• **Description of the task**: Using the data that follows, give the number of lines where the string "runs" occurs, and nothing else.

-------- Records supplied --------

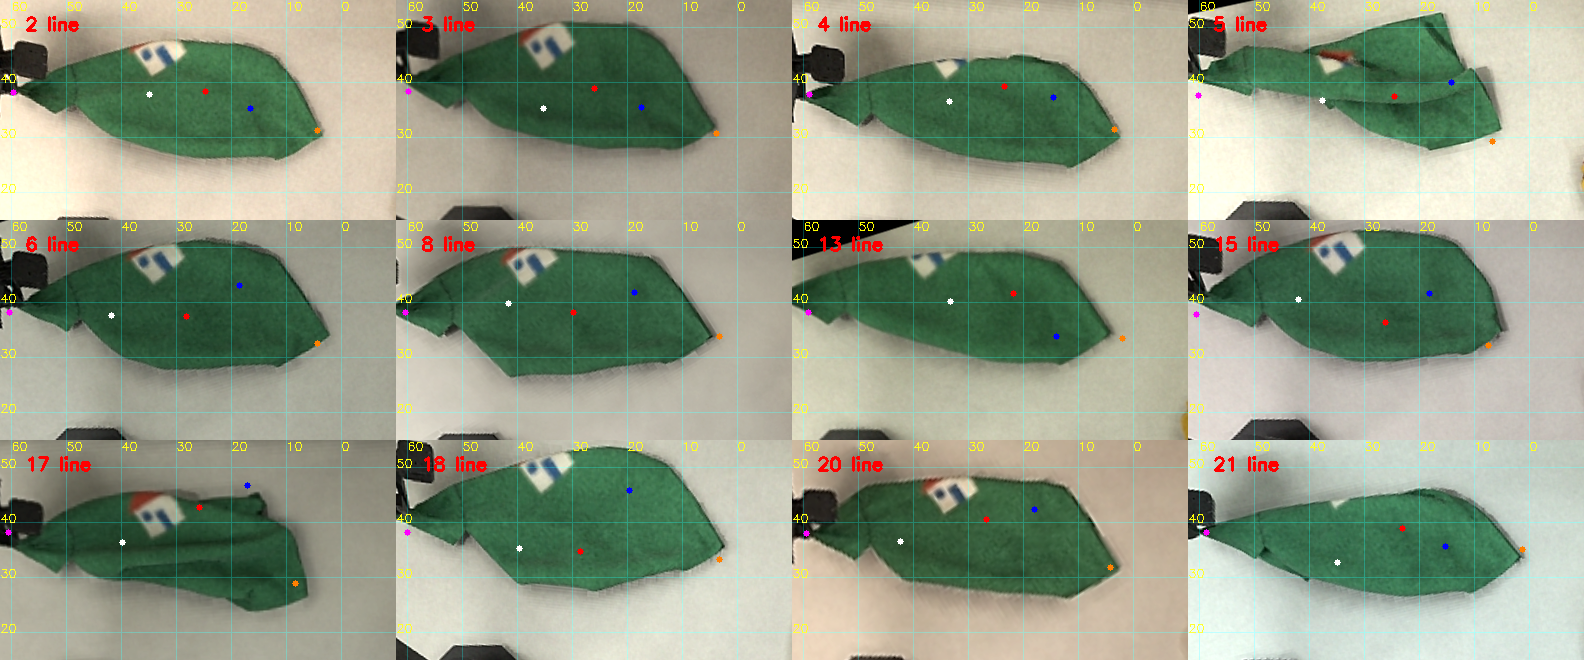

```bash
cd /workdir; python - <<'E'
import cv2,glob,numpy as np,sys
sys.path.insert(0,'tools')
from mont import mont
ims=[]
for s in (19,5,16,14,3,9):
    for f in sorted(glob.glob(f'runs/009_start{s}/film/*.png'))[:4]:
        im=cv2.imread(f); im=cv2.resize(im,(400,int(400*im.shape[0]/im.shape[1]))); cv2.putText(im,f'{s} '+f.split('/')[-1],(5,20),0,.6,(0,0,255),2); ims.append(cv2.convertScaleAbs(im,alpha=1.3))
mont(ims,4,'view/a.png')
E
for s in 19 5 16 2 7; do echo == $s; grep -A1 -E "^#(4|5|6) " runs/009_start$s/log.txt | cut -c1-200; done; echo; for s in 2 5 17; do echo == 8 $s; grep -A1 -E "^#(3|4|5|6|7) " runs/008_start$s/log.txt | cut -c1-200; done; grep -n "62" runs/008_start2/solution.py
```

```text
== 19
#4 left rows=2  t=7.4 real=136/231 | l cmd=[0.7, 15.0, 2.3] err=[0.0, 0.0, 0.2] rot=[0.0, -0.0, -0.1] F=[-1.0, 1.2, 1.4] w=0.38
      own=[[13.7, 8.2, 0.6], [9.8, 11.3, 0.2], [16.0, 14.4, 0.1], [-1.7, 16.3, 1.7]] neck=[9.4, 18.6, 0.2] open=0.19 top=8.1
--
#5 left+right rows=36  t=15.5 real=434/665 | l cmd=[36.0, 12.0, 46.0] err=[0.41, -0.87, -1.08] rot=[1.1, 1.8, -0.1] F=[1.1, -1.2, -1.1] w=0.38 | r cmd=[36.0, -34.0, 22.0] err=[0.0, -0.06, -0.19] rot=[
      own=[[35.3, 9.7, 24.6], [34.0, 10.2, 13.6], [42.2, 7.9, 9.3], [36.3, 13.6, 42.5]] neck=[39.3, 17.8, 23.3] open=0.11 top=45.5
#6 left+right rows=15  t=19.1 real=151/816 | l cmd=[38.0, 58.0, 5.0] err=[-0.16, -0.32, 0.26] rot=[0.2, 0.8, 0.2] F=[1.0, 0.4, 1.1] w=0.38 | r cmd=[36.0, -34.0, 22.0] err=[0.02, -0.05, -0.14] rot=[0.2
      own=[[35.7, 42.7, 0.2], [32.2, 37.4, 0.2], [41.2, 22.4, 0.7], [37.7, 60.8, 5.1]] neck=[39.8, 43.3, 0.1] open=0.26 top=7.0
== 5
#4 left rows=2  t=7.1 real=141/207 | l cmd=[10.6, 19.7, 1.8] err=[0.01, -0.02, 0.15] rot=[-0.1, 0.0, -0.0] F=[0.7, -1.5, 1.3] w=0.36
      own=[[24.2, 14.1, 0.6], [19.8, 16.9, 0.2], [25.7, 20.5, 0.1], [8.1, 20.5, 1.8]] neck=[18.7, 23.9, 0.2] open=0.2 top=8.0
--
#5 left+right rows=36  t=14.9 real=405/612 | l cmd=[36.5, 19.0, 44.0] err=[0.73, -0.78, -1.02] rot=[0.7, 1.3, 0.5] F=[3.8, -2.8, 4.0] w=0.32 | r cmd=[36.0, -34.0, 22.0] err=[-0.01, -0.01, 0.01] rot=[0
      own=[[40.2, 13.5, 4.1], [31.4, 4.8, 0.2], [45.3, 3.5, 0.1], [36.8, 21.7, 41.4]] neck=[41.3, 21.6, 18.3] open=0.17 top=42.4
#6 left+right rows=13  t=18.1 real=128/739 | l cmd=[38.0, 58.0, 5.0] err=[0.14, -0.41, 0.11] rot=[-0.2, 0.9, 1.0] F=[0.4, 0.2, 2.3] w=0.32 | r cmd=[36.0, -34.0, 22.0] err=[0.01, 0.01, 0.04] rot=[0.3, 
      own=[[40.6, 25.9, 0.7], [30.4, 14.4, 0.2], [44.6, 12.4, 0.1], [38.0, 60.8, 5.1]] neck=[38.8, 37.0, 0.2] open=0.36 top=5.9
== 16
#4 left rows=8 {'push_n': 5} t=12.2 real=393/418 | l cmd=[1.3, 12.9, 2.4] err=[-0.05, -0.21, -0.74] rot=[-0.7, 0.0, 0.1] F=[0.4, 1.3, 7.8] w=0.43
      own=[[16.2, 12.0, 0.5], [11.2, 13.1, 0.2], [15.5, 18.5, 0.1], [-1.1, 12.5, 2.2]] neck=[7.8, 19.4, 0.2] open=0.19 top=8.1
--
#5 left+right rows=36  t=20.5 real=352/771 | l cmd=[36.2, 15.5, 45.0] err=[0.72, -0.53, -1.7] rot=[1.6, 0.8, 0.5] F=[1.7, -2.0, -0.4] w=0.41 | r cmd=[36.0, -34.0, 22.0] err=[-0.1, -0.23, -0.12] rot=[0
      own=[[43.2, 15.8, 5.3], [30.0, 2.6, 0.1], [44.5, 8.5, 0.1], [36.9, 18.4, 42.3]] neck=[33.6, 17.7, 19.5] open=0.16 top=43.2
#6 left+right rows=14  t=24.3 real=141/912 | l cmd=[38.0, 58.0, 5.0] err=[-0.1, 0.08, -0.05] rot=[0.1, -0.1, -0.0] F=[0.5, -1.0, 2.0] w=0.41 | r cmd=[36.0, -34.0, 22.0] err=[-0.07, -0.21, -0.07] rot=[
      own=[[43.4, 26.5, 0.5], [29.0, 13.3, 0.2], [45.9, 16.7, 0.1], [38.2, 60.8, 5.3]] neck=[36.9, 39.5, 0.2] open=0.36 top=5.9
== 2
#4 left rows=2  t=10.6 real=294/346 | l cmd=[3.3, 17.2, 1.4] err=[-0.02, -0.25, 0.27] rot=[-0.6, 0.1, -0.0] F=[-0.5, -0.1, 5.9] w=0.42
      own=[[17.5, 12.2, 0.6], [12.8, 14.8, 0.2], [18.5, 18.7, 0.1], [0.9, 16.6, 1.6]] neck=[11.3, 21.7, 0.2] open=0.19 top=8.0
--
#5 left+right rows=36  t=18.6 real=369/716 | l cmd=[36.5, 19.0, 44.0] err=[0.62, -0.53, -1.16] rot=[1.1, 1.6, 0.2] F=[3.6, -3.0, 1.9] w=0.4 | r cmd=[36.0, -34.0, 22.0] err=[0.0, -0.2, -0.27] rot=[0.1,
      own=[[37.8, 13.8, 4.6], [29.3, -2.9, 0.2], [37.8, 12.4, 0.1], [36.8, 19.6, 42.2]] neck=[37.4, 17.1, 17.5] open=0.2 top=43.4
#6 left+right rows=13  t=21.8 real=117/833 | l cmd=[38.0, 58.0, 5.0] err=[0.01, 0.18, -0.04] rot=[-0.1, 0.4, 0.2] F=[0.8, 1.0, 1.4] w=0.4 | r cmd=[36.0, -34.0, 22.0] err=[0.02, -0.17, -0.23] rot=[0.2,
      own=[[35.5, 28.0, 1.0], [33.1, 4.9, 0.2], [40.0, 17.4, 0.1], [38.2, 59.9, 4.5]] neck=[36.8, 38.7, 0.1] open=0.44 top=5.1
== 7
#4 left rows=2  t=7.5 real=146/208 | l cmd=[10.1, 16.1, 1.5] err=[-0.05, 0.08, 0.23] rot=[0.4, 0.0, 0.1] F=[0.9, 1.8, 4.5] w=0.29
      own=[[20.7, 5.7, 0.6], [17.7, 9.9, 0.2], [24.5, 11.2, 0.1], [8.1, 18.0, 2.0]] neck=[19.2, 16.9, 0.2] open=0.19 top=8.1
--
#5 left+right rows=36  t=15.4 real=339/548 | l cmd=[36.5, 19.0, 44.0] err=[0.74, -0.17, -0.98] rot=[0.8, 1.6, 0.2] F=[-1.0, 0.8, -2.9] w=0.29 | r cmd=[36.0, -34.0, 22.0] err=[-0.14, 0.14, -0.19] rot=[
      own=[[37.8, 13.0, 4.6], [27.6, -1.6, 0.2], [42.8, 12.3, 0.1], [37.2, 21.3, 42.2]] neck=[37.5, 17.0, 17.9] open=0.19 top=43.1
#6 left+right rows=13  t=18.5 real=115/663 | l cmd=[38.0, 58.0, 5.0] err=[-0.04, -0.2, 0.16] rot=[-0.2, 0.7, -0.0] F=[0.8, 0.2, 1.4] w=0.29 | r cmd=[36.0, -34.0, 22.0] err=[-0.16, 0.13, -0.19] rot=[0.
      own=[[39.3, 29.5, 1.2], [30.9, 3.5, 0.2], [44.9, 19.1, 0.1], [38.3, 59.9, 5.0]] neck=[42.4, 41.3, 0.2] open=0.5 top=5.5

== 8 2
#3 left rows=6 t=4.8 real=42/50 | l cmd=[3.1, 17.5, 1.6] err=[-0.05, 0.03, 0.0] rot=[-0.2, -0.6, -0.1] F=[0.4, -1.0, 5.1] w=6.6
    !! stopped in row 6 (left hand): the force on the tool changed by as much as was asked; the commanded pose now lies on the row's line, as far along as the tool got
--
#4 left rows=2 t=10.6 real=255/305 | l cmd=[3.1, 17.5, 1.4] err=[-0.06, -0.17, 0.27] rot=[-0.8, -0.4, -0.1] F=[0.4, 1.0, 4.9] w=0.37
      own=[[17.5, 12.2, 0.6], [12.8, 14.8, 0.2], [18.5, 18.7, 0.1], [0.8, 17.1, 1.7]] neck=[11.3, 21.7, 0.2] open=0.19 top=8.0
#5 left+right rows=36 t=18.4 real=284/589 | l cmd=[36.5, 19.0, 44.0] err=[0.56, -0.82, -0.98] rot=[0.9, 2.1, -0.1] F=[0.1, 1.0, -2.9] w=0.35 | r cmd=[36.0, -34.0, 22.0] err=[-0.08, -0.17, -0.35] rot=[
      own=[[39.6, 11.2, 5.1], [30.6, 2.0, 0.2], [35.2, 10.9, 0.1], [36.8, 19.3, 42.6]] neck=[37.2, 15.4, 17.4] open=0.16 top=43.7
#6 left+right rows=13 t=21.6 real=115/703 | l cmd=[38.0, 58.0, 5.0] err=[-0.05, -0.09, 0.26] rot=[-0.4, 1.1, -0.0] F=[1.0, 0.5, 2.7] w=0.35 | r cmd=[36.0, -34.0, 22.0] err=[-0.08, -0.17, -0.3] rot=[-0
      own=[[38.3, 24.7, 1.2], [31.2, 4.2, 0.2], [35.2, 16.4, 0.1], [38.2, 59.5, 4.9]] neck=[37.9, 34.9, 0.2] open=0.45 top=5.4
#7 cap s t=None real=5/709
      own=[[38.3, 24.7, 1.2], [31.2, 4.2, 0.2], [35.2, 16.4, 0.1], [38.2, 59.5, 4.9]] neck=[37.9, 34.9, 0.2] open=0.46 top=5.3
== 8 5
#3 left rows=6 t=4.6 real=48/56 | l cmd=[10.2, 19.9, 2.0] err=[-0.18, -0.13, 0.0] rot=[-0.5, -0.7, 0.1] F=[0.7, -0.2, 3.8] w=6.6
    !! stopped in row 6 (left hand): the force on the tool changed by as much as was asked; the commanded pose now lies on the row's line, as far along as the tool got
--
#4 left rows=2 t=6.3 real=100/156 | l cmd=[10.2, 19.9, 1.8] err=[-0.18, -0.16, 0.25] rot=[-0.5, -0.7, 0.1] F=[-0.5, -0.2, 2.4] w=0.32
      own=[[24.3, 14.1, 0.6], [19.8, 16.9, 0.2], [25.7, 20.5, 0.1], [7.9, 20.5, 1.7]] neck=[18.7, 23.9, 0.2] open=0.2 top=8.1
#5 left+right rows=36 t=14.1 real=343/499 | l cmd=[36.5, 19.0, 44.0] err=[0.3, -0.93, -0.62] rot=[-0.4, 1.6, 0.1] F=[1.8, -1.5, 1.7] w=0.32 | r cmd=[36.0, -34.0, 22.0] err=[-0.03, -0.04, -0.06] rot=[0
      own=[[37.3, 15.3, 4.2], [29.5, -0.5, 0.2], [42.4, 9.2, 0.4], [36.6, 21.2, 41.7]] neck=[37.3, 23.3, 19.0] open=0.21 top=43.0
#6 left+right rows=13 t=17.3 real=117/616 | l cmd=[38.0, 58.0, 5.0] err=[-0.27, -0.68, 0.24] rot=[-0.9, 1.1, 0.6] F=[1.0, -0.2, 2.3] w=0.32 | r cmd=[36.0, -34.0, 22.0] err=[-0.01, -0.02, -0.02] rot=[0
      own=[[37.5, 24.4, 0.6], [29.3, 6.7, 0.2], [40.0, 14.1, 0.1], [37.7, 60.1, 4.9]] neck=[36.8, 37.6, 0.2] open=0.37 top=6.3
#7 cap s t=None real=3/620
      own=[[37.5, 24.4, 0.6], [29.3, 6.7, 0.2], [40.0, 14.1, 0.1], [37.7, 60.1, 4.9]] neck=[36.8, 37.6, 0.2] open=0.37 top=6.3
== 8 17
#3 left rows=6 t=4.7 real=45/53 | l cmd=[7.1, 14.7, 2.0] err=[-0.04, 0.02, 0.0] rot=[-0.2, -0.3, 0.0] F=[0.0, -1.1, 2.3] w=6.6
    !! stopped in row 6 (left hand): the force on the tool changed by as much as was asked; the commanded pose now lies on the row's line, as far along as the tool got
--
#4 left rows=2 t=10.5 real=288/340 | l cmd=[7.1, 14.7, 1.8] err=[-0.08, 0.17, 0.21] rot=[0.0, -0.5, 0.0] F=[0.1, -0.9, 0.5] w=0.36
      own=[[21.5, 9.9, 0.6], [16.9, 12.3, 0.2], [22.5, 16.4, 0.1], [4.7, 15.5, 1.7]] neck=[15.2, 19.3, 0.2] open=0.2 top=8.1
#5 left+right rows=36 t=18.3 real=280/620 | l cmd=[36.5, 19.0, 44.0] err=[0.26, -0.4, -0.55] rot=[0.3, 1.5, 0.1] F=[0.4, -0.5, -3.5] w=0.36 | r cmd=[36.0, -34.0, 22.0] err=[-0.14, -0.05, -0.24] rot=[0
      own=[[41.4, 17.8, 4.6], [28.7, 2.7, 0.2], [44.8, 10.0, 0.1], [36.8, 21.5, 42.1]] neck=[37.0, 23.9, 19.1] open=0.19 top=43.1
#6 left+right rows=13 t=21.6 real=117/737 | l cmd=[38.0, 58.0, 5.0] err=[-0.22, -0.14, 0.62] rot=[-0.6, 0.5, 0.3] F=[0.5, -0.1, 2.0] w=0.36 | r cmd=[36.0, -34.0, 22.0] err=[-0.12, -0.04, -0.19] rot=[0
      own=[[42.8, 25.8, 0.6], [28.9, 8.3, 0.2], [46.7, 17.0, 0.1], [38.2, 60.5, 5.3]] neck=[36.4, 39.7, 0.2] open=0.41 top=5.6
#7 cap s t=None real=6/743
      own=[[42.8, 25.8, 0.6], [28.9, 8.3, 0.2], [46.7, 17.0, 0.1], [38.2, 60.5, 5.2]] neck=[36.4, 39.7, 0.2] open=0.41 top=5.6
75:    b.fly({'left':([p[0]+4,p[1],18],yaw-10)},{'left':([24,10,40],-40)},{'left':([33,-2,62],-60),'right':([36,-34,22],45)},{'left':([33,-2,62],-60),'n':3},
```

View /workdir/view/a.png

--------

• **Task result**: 2